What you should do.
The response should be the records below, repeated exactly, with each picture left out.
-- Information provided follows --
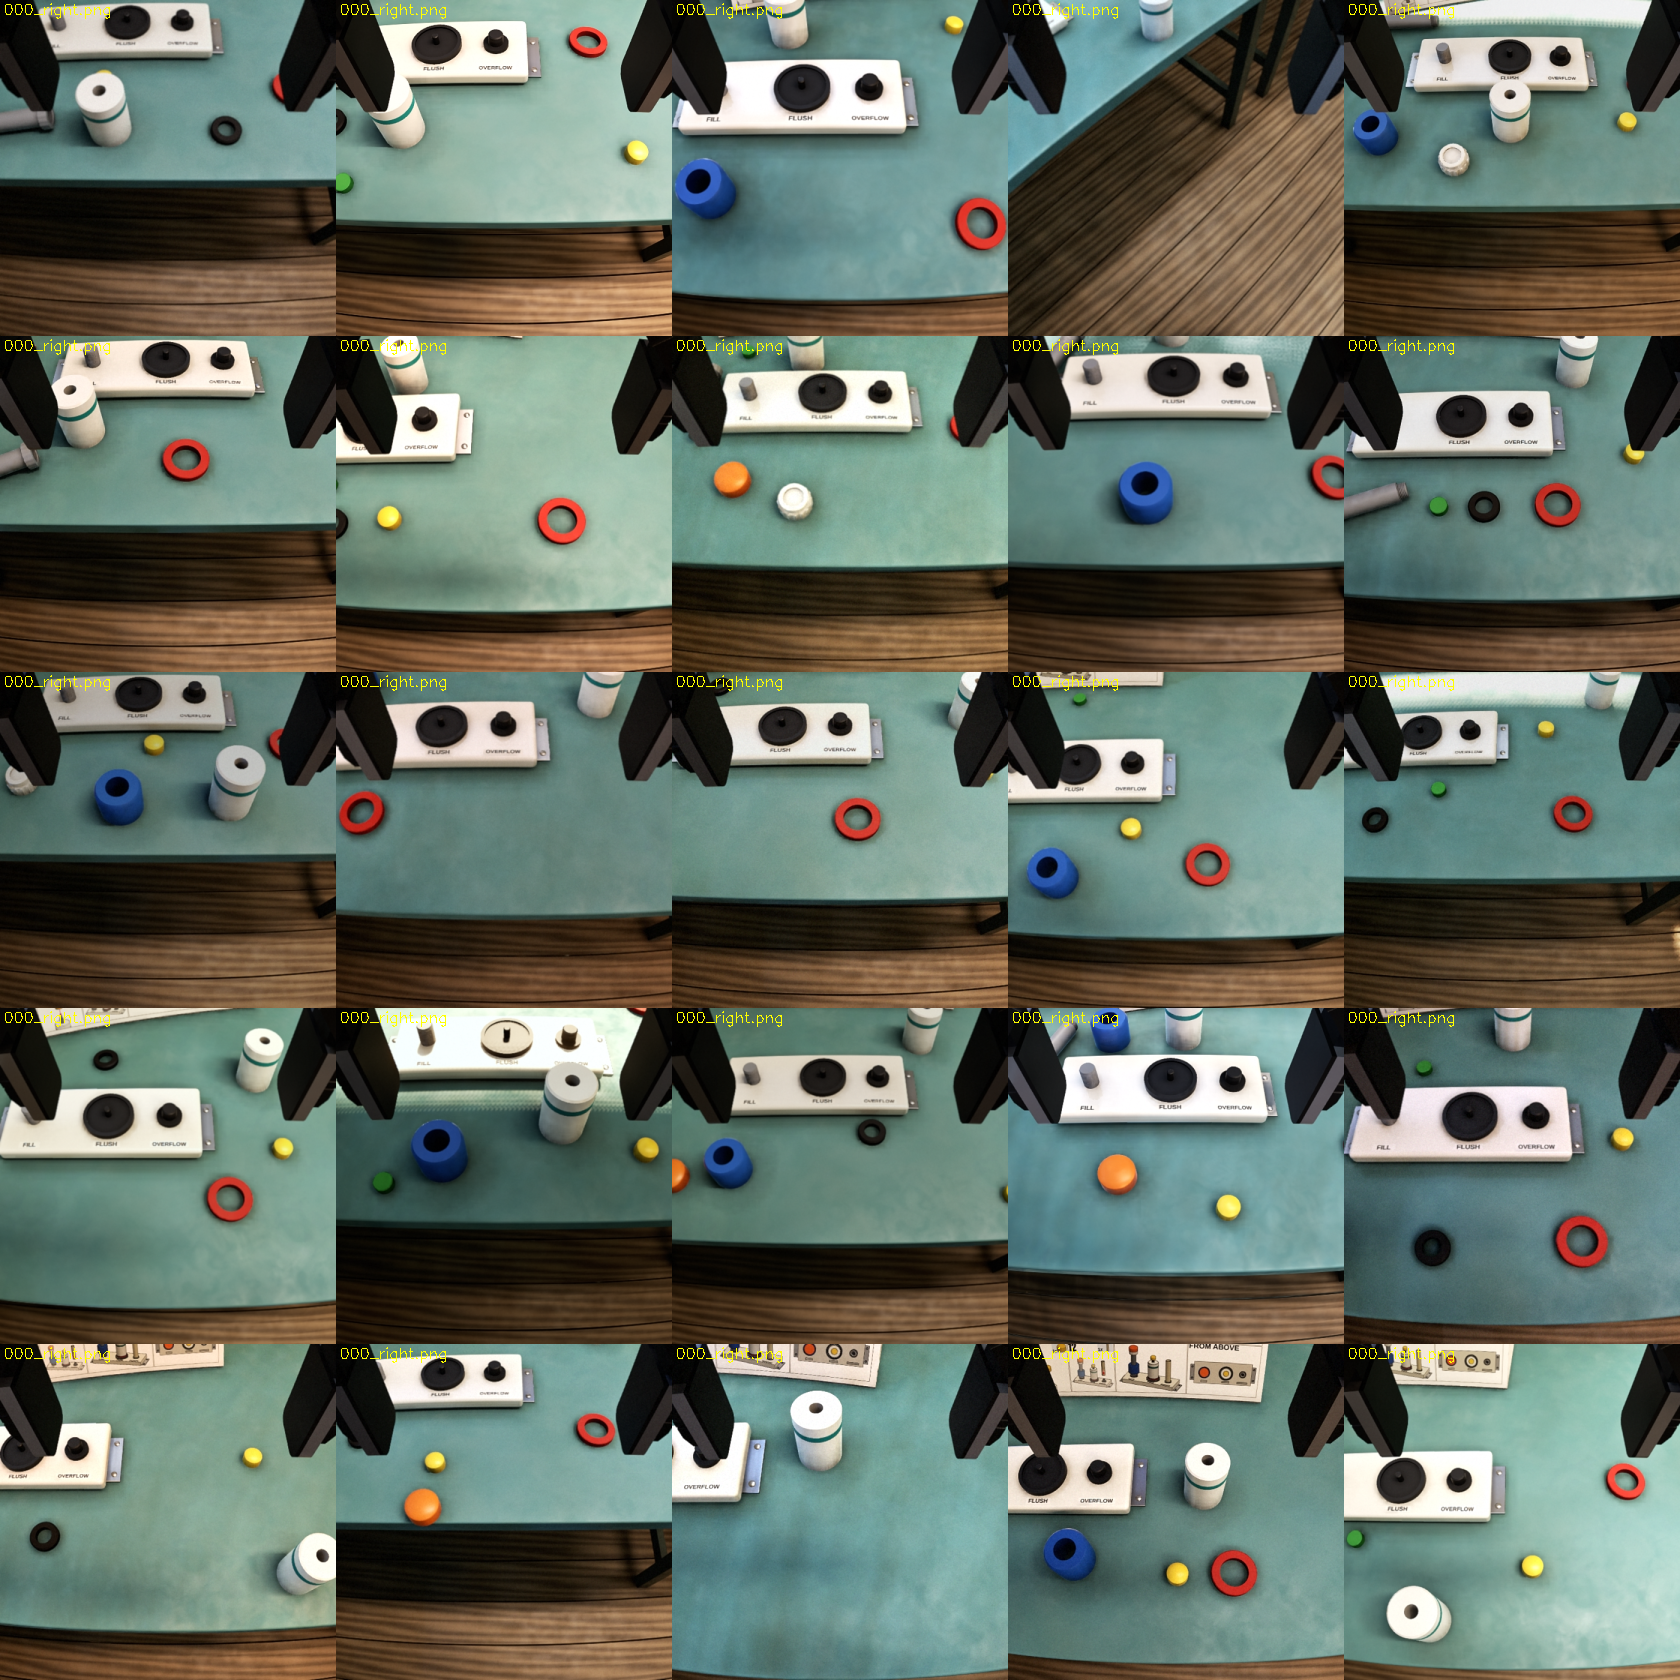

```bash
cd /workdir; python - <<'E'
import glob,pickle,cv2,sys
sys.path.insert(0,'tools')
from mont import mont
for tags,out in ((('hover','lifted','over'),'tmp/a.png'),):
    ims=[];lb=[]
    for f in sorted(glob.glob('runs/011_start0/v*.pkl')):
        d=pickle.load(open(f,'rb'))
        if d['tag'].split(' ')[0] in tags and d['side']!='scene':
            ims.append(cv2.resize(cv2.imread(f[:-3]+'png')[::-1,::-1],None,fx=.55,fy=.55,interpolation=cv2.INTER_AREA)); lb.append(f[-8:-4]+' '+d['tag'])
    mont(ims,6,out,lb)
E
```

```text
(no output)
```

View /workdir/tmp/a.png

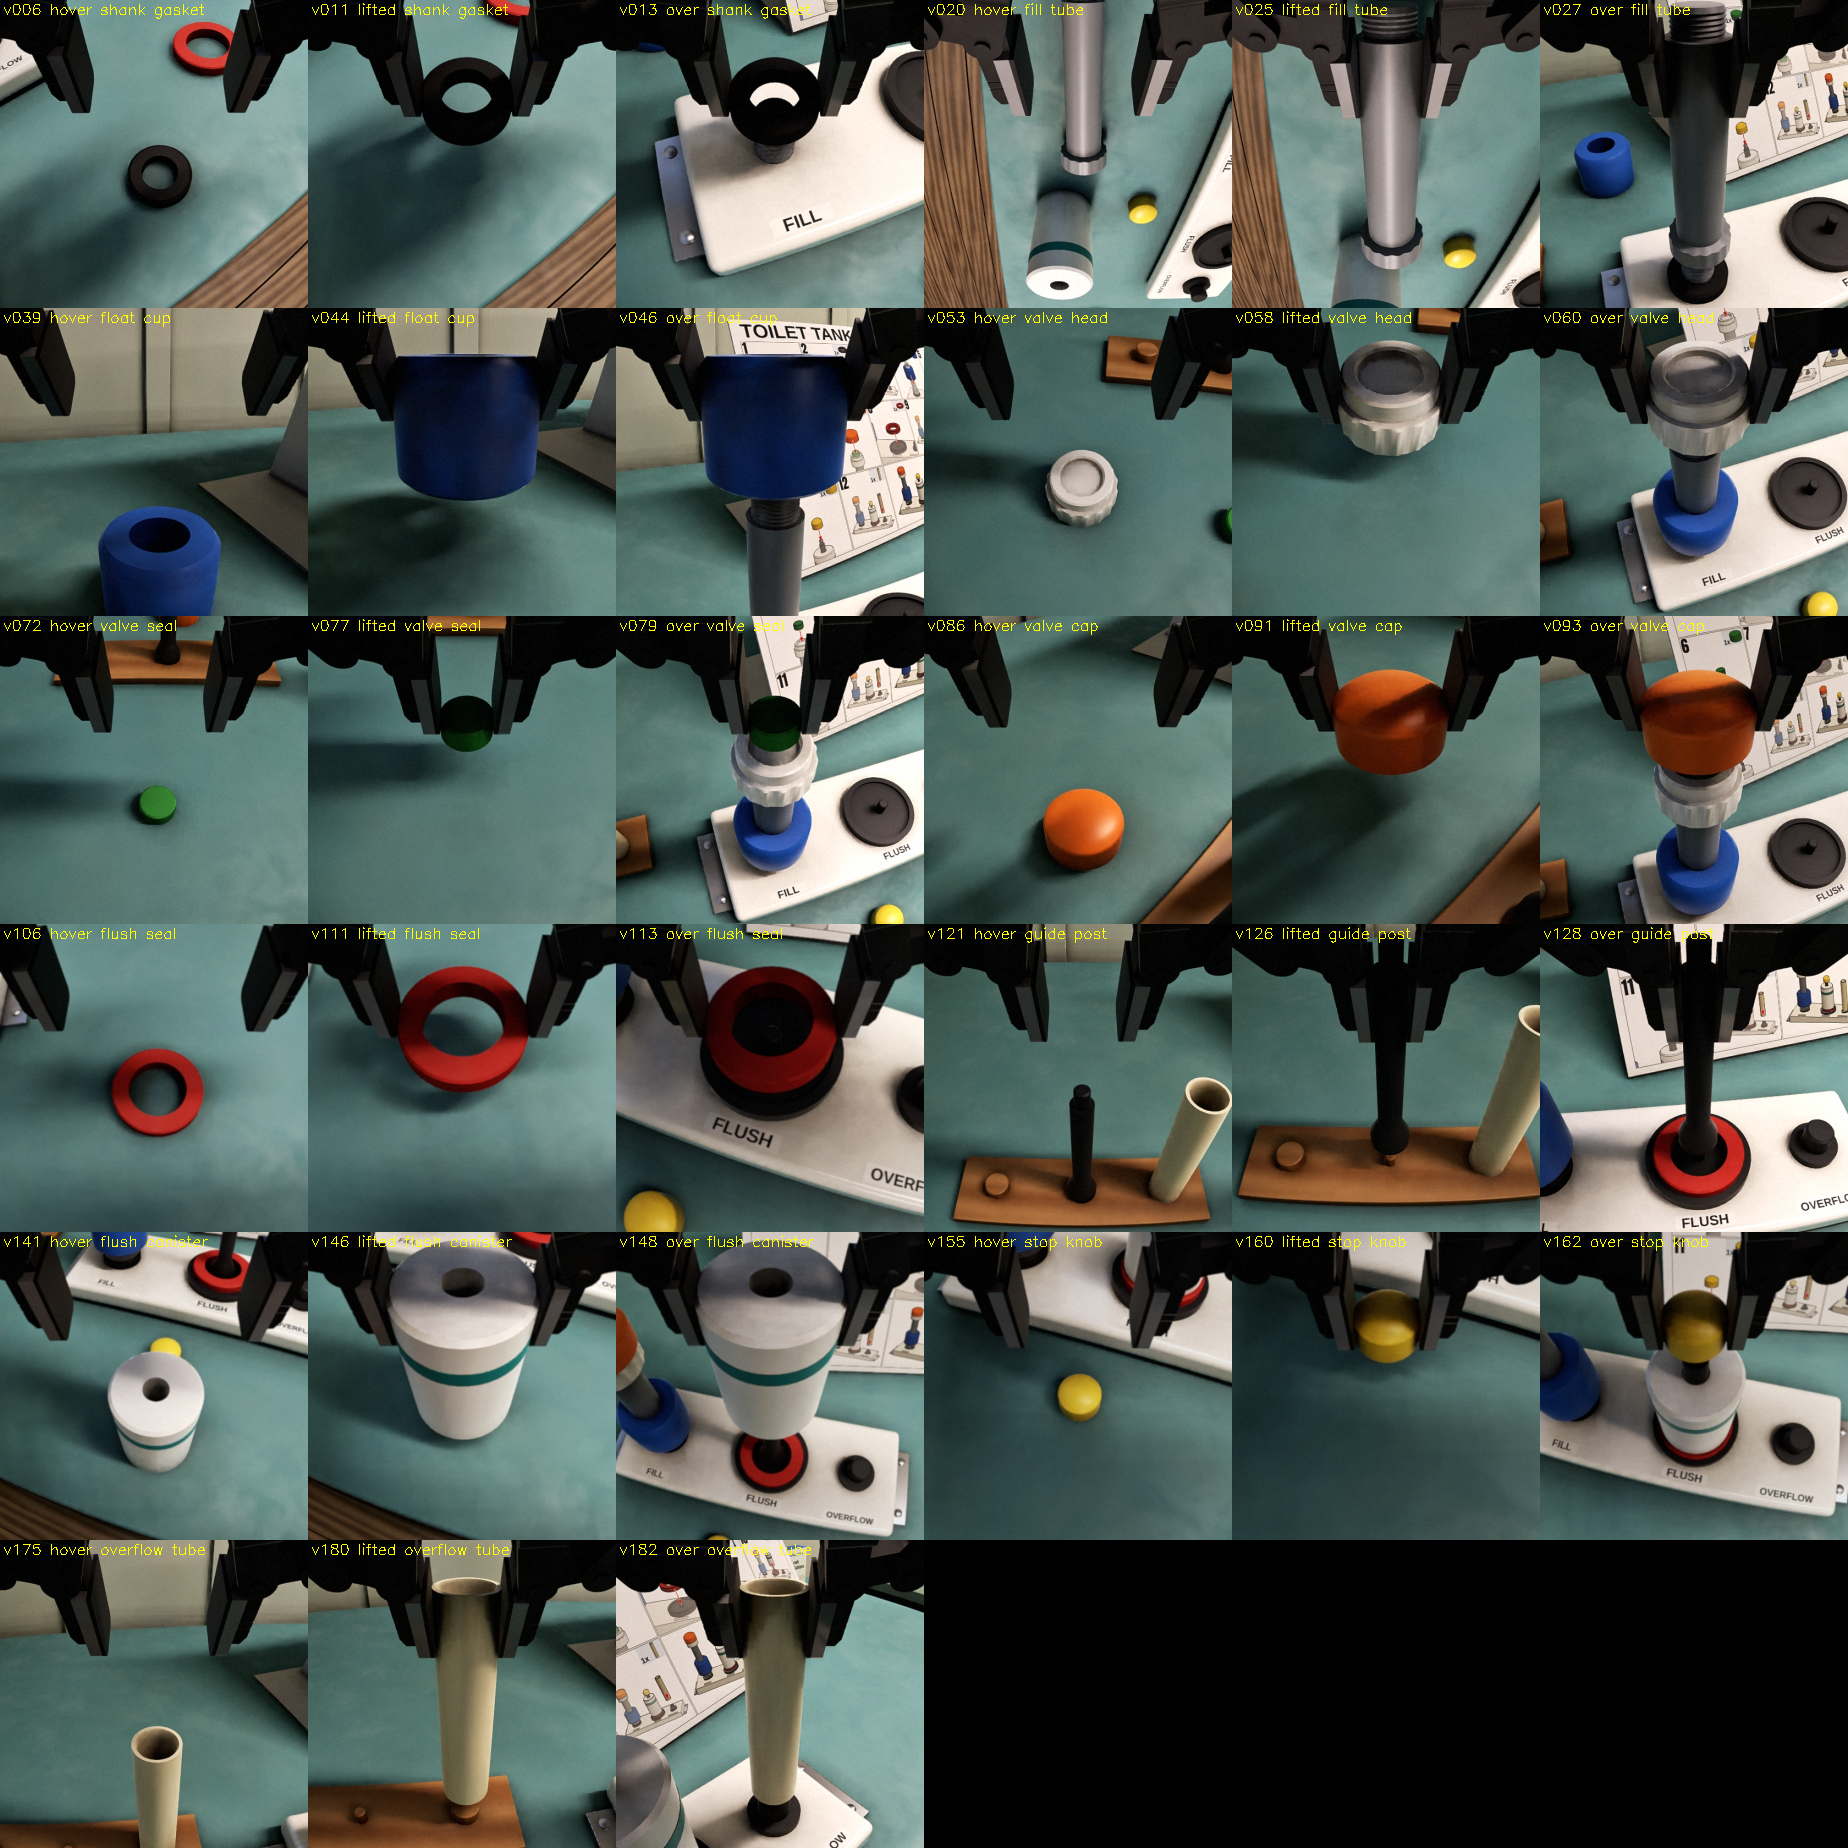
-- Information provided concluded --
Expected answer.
```bash
cd /workdir; python - <<'E'
import glob,pickle,cv2,sys
sys.path.insert(0,'tools')
from mont import mont
for tags,out in ((('hover','lifted','over'),'tmp/a.png'),):
    ims=[];lb=[]
    for f in sorted(glob.glob('runs/011_start0/v*.pkl')):
        d=pickle.load(open(f,'rb'))
        if d['tag'].split(' ')[0] in tags and d['side']!='scene':
            ims.append(cv2.resize(cv2.imread(f[:-3]+'png')[::-1,::-1],None,fx=.55,fy=.55,interpolation=cv2.INTER_AREA)); lb.append(f[-8:-4]+' '+d['tag'])
    mont(ims,6,out,lb)
E
```

```text
(no output)
```

View /workdir/tmp/a.png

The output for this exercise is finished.